This won't come as a surprise to those who follow the economic debates here, but a new policy brief from the Center for Economic and Policy Research provides some good news about those allegedly rigid European labor markets (figures exclusive to ET):

***from the front page, with a paragraph put below the fold. - Jérôme


Old Europe Goes to Work: Rising Employment Rates in the European Union by John Schmitt and Dean Baker

Europe has made remarkable progress closing the employment gap over the 2000s. In 2000, the overall employment rate in the United States was five full percentage points higher than the corresponding rate in Europe. By 2005, the combined effect of a fall in the U.S. employment rate and a rise in the European employment rate reduced the gap to just 1.1 percentage points. . . . Europe made particular progress closing the employment gap for women . . .

Here's some more country-specific information from the brief:

Even France has a higher proportion of its prime-age labor force working than does the United States right now.

Although much of the remaining employment gap between the US and Europe is due to lower employment to population ratios for women (especially in conservative, Mediterranean Italy and Spain), many European economies have seen big increases in female labor force participation:

The brief also acknowledges the wonders of "flexisecurity":

. . . by far the best performers have been . . . three small economies . . . Denmark, the Netherlands, and Sweden. Compared to the United States, these three economies have much more established welfare-state institutions, including substantial taxation, generous unemployment benefits and other income supports, employment protection legislation, and strong unions. All three countries also have substantially stronger welfare-state features than Italy, Spain, and the United Kingdom, and arguably stronger than France and Germany.

Those three best performers have also gone further with labor market deregulation than France, Germany, or Spain:

OECD Employment Protection Index       

                    1998  2003
Sweden           55     55
Denmark          35     35
Netherlands      55     55
UK                  18     19
France            70     73
United States    5       5   
Germany          65     63
Spain              70     72
Italy               75     58

100 = "highly regulated"

Italy has enjoyed substantial employment growth along with labor market deregulation.
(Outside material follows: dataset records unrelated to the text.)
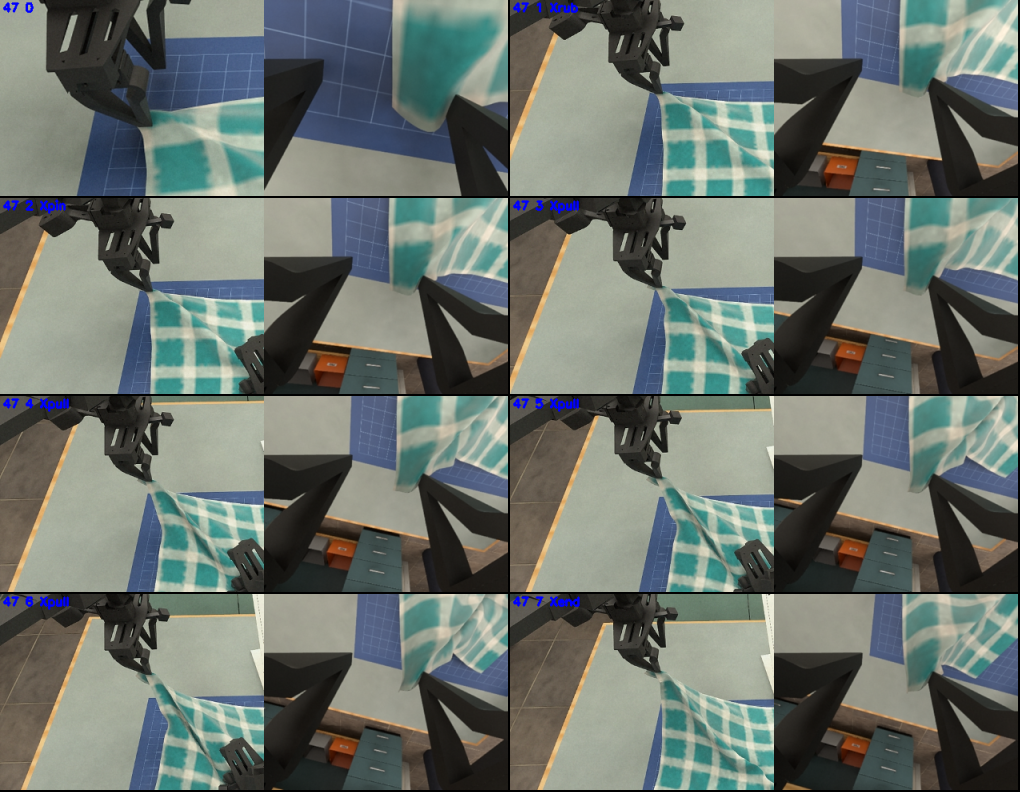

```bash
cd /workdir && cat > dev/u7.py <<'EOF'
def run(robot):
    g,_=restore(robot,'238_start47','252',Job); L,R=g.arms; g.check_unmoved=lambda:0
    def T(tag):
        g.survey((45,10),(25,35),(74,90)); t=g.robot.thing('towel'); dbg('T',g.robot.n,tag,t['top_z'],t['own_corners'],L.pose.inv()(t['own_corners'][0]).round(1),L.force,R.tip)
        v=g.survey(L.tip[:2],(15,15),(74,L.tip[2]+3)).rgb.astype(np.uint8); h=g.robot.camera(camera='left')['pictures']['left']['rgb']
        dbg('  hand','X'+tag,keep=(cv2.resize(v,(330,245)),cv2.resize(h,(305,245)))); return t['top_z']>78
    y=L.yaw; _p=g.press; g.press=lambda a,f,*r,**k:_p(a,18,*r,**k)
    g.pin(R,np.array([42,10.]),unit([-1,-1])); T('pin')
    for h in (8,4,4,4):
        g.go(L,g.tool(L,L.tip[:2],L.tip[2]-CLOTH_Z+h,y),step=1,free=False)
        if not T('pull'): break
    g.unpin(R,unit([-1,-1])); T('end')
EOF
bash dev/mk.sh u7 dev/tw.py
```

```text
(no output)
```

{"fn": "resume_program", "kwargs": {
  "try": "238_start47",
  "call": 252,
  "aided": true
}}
Nobody else is anywhere near the US and UK, however, in terms of deregulated labor markets. France, Germany, and Spain could probably do with more reforms (leavened, of course, by measures like, say, more spending on direct public sector job creation or active labor market policies to ease any increased worker insecurity).

At the risk of becoming repetitive, though, the general lesson is reaffirmed: it is quite possible to combine substantial levels of labor market protections and generous welfare states with good employment performance.

PS -- the data cited in the brief do not include the young (age 15 to 25) and the old (age 55 to 64), groups that often are said to bear the brunt of rigid labor markets. On his website, Baker points out that low employment rates for students and older workers represent explicit policy choices (low college tuition and stipends, lower retirement ages. etc) as much as labor market failures.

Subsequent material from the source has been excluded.